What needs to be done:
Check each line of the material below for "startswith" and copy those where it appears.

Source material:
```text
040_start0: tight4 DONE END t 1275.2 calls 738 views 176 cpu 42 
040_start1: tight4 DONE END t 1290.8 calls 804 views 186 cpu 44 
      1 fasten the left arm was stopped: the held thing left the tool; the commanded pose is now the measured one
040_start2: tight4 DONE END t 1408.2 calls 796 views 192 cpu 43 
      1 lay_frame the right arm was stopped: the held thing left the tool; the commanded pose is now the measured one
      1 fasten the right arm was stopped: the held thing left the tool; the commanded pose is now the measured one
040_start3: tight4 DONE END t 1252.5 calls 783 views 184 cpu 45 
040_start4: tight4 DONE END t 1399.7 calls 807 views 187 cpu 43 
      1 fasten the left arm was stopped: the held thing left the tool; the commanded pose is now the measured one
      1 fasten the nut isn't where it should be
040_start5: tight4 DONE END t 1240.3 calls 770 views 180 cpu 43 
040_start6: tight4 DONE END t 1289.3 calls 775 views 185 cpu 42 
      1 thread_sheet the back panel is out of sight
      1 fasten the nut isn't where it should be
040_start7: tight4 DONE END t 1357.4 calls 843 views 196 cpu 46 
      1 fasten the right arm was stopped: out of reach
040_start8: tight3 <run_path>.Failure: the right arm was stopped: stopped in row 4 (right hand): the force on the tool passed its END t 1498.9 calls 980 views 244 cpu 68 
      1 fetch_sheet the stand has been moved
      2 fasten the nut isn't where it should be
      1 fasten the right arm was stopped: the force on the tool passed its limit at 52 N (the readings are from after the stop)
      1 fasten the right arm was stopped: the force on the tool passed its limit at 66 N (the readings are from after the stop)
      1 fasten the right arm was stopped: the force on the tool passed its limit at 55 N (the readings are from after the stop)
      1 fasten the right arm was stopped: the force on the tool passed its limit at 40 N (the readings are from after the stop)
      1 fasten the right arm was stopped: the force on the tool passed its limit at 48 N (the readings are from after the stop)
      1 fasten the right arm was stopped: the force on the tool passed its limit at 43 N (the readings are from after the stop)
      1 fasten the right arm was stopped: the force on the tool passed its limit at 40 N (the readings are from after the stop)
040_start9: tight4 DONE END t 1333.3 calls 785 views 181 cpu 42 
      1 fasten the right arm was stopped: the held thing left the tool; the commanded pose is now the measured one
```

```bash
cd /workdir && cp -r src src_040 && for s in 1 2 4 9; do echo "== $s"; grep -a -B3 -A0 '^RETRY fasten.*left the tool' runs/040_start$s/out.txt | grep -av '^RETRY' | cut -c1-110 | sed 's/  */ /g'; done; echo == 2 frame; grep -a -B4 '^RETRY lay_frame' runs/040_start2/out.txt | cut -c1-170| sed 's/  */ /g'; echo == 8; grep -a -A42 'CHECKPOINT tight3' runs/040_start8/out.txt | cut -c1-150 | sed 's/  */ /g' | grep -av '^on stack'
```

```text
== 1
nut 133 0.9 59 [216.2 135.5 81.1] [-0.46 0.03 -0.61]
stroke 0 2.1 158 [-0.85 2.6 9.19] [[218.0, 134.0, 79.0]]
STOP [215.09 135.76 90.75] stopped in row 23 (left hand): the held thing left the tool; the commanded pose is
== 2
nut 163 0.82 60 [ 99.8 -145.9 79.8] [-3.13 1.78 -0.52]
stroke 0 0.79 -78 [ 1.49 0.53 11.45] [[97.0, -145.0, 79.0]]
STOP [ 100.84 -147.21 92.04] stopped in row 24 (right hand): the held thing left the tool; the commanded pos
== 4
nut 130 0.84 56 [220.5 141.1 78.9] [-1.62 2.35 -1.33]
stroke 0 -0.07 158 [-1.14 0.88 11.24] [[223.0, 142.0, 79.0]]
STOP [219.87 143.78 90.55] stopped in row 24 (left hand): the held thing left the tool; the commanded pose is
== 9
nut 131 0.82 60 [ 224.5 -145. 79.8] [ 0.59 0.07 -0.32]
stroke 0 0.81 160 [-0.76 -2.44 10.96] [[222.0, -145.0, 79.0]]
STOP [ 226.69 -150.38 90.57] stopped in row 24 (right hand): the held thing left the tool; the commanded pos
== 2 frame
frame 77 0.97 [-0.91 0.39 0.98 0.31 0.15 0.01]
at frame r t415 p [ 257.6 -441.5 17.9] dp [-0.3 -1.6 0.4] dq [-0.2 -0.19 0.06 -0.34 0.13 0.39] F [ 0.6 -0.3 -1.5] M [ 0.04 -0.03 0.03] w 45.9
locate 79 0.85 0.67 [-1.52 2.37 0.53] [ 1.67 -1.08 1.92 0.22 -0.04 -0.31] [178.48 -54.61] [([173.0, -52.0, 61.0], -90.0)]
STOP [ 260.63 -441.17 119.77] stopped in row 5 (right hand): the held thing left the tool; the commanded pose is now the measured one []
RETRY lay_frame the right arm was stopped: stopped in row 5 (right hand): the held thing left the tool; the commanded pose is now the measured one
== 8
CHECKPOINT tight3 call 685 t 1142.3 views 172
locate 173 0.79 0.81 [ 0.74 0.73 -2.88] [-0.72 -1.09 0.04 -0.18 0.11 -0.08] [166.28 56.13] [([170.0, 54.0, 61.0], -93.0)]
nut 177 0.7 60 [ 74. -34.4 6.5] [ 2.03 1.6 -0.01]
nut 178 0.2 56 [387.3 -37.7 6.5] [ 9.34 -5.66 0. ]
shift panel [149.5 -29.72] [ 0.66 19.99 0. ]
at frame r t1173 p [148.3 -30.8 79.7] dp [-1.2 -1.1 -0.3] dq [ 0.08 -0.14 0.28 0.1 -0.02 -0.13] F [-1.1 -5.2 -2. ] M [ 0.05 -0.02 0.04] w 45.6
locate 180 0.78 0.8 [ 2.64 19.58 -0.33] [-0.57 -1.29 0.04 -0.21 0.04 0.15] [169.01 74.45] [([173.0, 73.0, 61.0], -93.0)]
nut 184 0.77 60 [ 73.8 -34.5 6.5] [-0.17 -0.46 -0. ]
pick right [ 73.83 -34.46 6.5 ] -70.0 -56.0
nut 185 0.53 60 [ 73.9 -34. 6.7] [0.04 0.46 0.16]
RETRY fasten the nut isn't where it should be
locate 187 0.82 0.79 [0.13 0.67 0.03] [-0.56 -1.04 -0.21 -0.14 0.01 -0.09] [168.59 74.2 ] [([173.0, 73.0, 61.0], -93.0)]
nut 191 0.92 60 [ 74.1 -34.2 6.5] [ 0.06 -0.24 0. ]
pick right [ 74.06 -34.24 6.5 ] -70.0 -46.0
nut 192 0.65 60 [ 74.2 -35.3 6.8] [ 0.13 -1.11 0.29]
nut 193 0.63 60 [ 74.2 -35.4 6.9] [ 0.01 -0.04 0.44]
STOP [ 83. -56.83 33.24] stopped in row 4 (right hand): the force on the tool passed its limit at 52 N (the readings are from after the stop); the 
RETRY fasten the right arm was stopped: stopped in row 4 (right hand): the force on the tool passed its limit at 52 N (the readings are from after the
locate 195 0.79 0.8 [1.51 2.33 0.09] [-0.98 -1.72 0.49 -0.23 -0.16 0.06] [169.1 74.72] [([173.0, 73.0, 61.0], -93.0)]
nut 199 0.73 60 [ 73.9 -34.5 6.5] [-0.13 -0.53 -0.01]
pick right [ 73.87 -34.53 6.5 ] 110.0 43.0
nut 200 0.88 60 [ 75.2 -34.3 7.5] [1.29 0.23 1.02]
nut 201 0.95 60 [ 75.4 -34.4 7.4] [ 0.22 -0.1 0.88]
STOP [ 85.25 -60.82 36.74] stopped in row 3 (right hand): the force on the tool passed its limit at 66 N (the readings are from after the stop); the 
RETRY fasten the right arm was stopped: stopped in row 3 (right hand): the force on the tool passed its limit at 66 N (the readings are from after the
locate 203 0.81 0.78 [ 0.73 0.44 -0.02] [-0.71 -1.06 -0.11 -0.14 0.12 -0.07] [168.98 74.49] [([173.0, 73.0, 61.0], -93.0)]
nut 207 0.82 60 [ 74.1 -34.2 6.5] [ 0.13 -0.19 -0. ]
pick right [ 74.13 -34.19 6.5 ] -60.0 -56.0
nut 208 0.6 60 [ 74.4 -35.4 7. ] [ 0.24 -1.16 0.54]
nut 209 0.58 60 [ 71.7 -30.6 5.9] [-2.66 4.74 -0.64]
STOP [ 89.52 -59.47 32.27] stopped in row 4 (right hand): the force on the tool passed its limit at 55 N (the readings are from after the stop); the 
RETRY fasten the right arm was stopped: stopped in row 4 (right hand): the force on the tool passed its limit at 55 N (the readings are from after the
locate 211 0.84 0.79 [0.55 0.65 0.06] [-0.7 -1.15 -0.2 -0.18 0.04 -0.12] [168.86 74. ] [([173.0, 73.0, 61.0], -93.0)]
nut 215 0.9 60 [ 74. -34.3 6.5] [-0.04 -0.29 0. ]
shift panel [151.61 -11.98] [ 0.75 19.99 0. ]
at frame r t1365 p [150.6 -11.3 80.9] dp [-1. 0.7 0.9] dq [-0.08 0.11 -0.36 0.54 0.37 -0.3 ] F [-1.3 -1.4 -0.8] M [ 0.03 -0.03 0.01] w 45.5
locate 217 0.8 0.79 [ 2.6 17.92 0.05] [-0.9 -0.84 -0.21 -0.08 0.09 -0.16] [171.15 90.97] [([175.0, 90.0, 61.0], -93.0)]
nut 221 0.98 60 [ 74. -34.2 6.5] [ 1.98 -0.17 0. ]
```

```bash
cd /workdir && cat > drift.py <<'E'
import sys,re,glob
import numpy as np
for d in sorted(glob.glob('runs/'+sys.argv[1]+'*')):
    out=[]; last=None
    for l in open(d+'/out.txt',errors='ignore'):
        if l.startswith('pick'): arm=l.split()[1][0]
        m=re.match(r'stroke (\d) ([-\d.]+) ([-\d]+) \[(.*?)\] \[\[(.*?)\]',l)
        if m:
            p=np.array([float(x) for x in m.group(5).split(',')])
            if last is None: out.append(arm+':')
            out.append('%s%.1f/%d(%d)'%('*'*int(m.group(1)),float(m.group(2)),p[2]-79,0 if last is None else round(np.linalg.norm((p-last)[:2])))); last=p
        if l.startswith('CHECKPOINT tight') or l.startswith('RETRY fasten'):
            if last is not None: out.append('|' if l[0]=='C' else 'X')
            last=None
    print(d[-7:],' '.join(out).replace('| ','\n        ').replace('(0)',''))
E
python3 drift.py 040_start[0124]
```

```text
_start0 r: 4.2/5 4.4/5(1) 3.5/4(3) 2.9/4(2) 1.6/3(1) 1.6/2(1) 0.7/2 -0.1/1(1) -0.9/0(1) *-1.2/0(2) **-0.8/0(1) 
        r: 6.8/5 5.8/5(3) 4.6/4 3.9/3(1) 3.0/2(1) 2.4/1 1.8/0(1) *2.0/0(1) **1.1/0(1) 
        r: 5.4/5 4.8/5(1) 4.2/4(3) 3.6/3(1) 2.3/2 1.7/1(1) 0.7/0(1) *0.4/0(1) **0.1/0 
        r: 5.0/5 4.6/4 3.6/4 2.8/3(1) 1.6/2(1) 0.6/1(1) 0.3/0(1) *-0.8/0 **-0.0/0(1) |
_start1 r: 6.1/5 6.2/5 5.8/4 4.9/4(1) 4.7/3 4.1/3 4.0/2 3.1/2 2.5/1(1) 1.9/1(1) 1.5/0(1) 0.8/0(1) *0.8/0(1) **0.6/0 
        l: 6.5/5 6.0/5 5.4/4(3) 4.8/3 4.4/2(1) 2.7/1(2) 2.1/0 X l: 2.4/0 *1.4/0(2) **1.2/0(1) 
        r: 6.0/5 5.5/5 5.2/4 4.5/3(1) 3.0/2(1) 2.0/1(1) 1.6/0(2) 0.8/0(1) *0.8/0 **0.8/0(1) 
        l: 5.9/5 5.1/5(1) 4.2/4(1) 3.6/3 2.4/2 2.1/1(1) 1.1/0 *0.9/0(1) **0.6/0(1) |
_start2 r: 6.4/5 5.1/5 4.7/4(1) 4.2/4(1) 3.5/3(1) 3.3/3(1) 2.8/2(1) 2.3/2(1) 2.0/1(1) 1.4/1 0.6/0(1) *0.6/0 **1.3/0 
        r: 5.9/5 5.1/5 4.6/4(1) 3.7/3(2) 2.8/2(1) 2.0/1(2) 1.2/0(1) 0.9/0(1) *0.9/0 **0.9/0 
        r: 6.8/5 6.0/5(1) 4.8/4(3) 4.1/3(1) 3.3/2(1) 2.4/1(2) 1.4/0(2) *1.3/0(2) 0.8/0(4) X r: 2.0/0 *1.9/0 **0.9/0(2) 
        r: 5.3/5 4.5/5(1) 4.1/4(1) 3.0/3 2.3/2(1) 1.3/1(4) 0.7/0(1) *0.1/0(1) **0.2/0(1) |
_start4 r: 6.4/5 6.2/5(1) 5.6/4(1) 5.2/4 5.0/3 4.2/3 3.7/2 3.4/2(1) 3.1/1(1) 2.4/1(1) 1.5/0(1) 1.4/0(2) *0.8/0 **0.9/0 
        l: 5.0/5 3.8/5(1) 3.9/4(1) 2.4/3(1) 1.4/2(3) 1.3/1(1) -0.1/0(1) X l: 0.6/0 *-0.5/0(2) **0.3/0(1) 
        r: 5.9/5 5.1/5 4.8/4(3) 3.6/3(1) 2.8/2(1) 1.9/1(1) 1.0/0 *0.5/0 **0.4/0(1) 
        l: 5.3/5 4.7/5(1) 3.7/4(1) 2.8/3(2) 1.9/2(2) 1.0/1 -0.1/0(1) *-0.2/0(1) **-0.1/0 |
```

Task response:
        if l.startswith('pick'): arm=l.split()[1][0]
        if l.startswith('CHECKPOINT tight') or l.startswith('RETRY fasten'):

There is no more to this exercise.